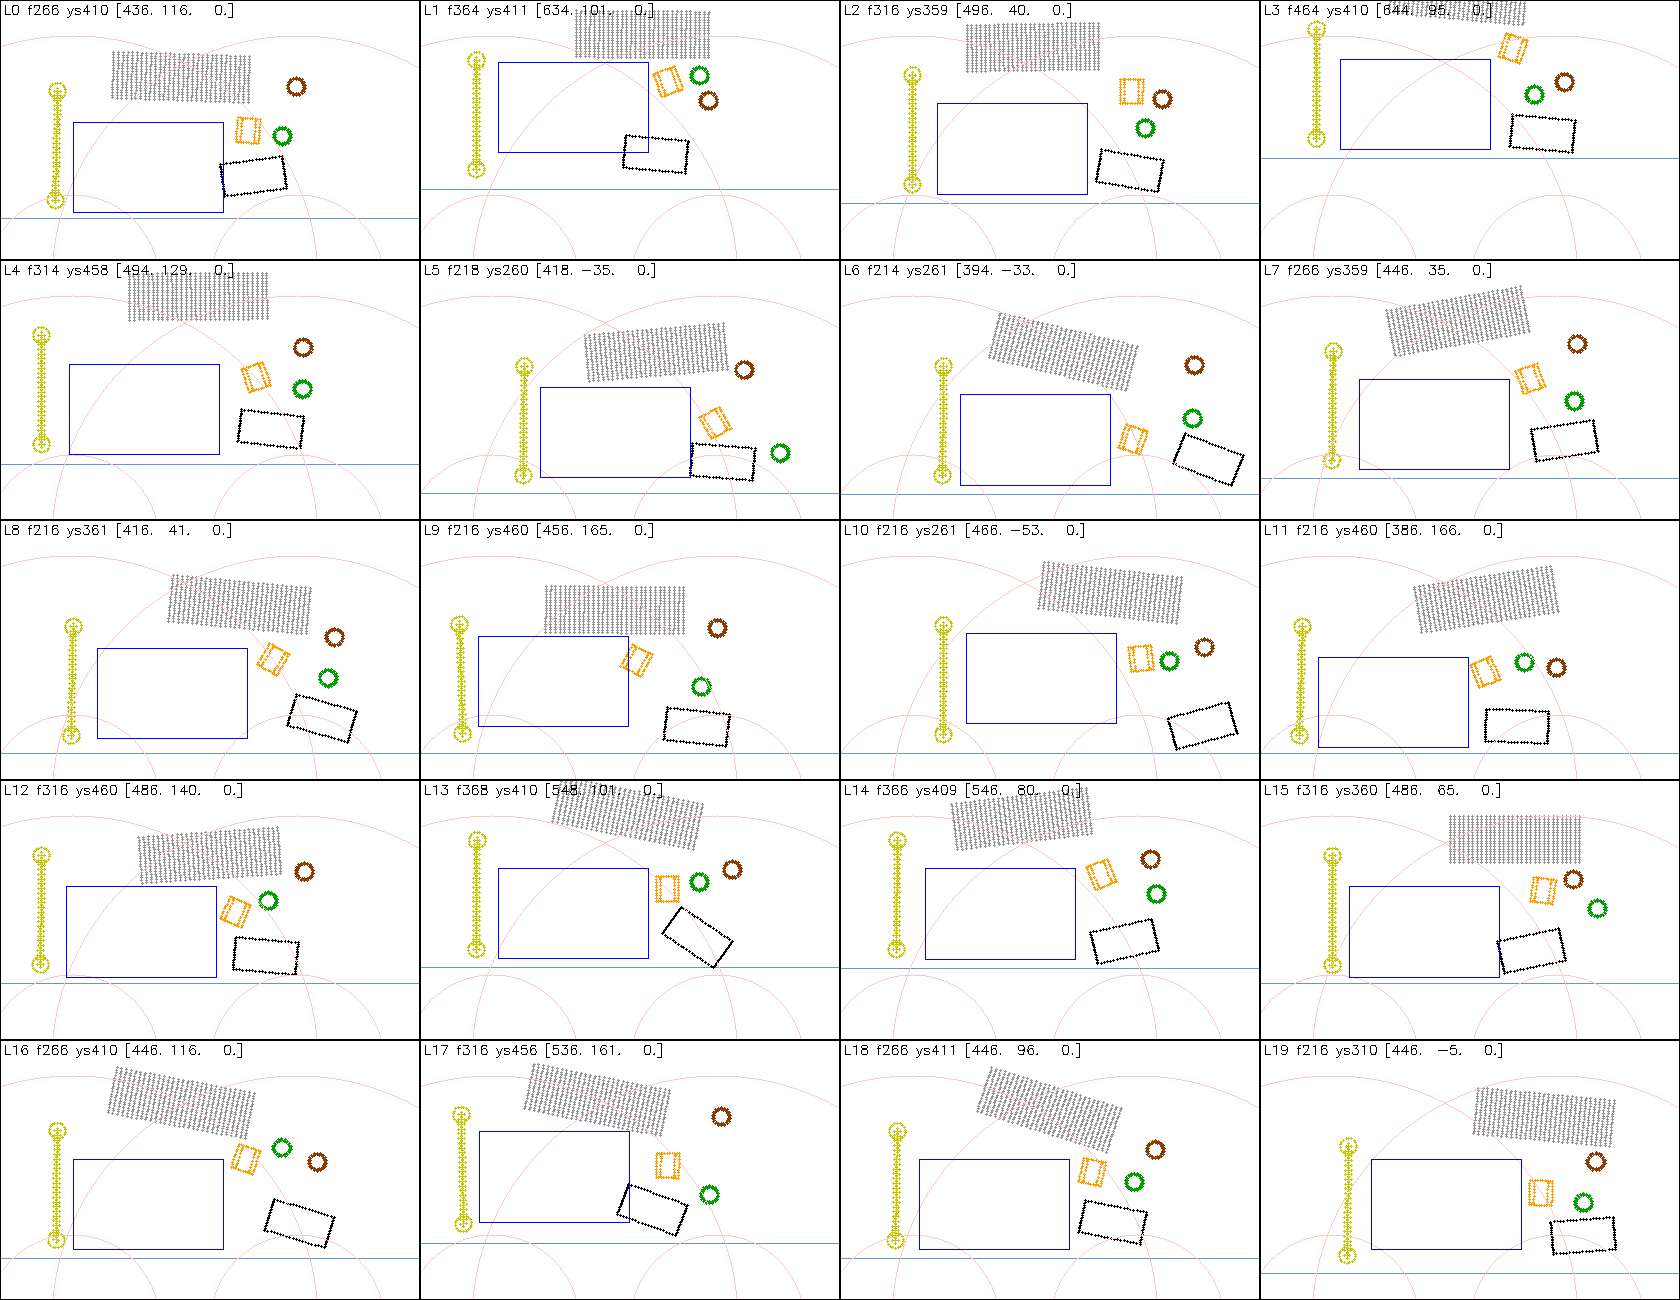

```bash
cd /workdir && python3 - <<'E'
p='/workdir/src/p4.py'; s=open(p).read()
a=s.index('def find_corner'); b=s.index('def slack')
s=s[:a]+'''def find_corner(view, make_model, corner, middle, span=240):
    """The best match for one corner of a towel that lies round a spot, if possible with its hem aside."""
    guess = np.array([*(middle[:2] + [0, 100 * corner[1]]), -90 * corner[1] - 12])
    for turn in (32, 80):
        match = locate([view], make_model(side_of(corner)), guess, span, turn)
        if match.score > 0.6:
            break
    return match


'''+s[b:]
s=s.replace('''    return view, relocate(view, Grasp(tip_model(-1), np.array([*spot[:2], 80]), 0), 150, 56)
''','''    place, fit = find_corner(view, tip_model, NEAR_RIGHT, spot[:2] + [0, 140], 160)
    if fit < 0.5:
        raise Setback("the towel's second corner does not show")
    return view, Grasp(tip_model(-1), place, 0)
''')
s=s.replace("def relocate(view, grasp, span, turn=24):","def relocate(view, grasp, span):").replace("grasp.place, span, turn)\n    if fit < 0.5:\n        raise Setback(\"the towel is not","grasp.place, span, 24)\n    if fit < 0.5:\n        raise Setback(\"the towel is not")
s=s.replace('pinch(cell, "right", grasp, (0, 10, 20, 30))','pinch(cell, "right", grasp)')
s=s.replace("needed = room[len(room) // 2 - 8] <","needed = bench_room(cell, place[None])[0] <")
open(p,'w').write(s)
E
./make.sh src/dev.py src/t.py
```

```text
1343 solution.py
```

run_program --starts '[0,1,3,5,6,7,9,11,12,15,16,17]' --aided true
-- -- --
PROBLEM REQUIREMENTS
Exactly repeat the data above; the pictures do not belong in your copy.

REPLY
```bash
cd /workdir && python3 - <<'E'
p='/workdir/src/p4.py'; s=open(p).read()
a=s.index('def find_corner'); b=s.index('def slack')
s=s[:a]+'''def find_corner(view, make_model, corner, middle, span=240):
    """The best match for one corner of a towel that lies round a spot, if possible with its hem aside."""
    guess = np.array([*(middle[:2] + [0, 100 * corner[1]]), -90 * corner[1] - 12])
    for turn in (32, 80):
        match = locate([view], make_model(side_of(corner)), guess, span, turn)
        if match.score > 0.6:
            break
    return match


'''+s[b:]
s=s.replace('''    return view, relocate(view, Grasp(tip_model(-1), np.array([*spot[:2], 80]), 0), 150, 56)
''','''    place, fit = find_corner(view, tip_model, NEAR_RIGHT, spot[:2] + [0, 140], 160)
    if fit < 0.5:
        raise Setback("the towel's second corner does not show")
    return view, Grasp(tip_model(-1), place, 0)
''')
s=s.replace("def relocate(view, grasp, span, turn=24):","def relocate(view, grasp, span):").replace("grasp.place, span, turn)\n    if fit < 0.5:\n        raise Setback(\"the towel is not","grasp.place, span, 24)\n    if fit < 0.5:\n        raise Setback(\"the towel is not")
s=s.replace('pinch(cell, "right", grasp, (0, 10, 20, 30))','pinch(cell, "right", grasp)')
s=s.replace("needed = room[len(room) // 2 - 8] <","needed = bench_room(cell, place[None])[0] <")
open(p,'w').write(s)
E
./make.sh src/dev.py src/t.py
```

```text
1343 solution.py
```

run_program --starts '[0,1,3,5,6,7,9,11,12,15,16,17]' --aided true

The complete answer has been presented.